But as is normal in Gotham, a rogue attacked. Croc personally wasn't too interested in what was going on there but he was paid by some others to cause a distraction while some villains robbed the place and extra money was always great.
From the looks of it, the news that the Fentons were coming to Gotham were public. The Fentons were known as very reclusive weapon makers with peculiar interests. Their inventions sold very well, and were extremely dangerous so Peguin assumed that even if they were destined for "ghosts" they would work perfectly fine with bats.
Jason already knew that the two weapon inventors were in the city, the Bat was too paranoid not to know, but the Fentons never showed that they wanted to cause harm so when Croc attacked Red Hood was guarding the place.
The problem was that during the battle he was pushed into the Ghost Catcher and separated into two halves.
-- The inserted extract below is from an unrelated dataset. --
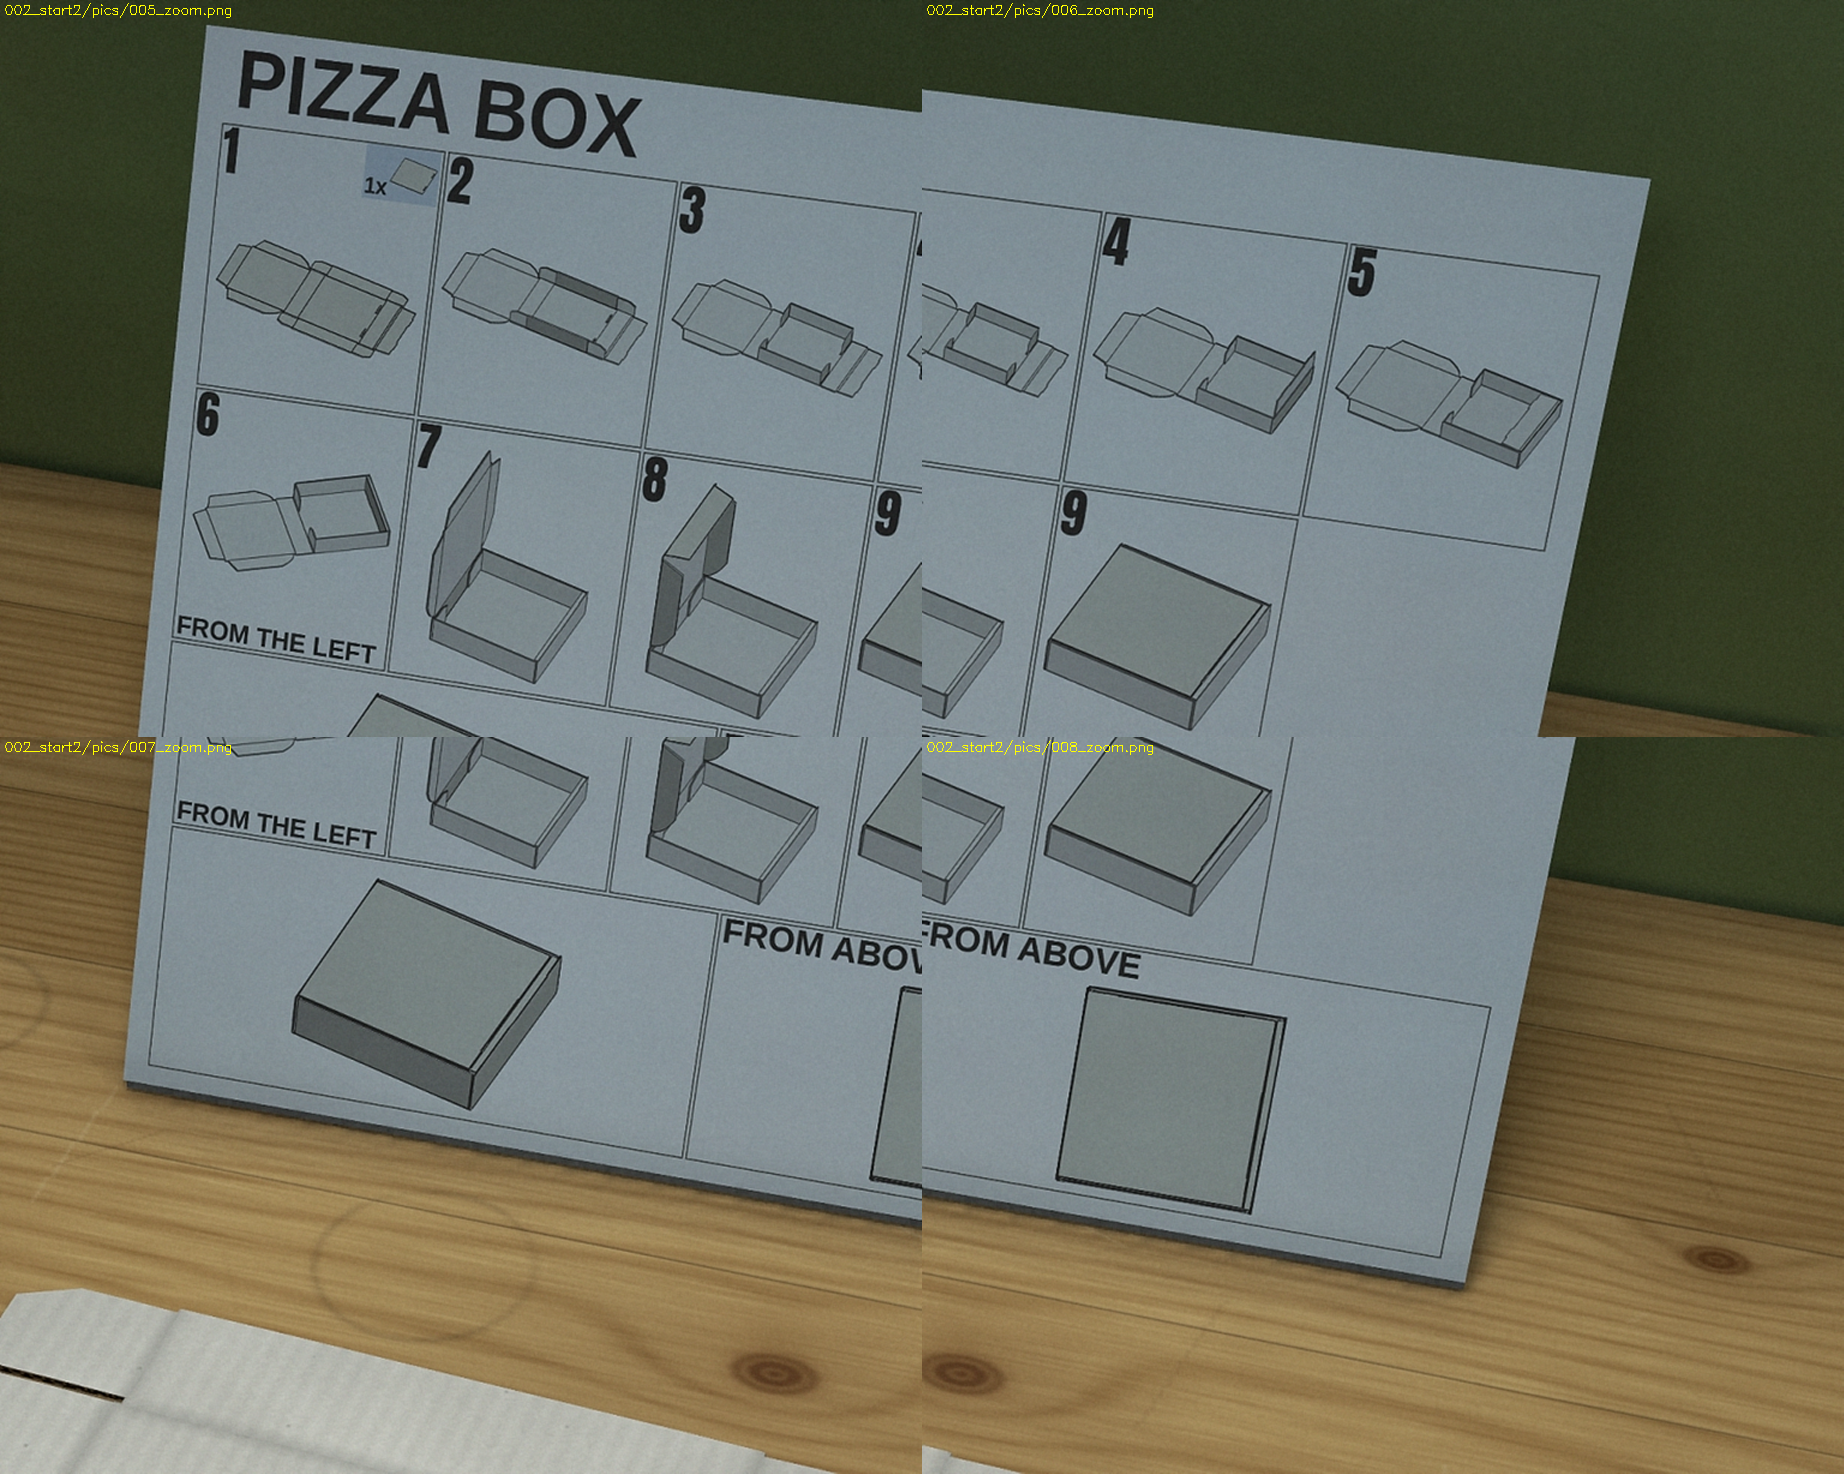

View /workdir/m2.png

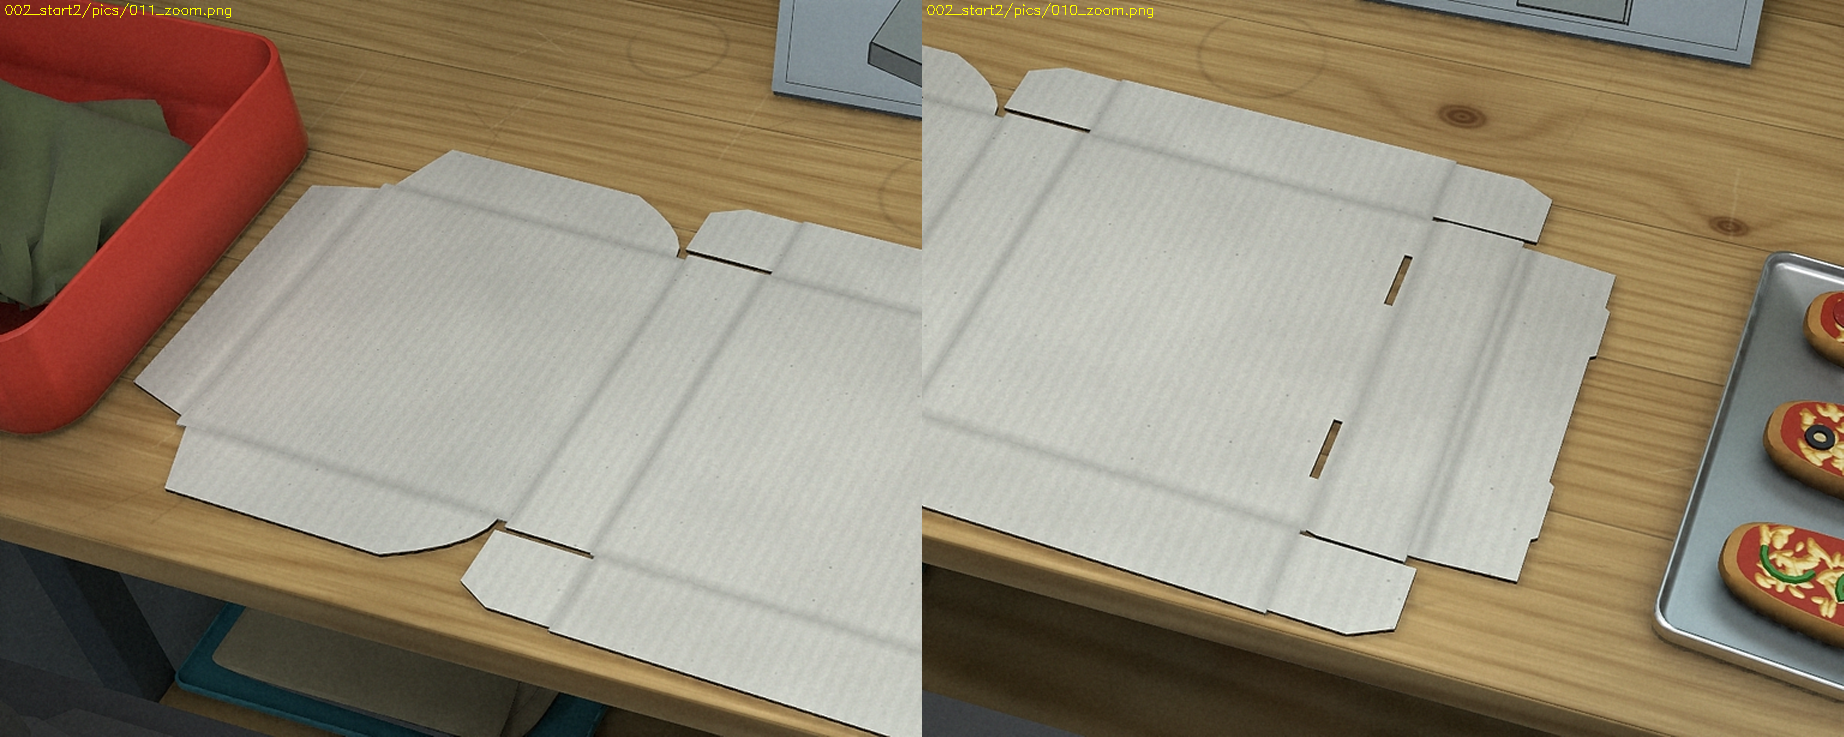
One looked like the normal him but more ghostly? while the other was more lively and energetic. The second one looked like a bigger version of what Robin would have been without his death. Of course, the invention blew up right after that, and the Fentons looked sad.
Danny scrambled to hide both Jason before his parents noticed, motioning for him to be quiet as he watched the villains make off with the anti-ghost weapons. He knew the convention would turned into a mess since the beginning.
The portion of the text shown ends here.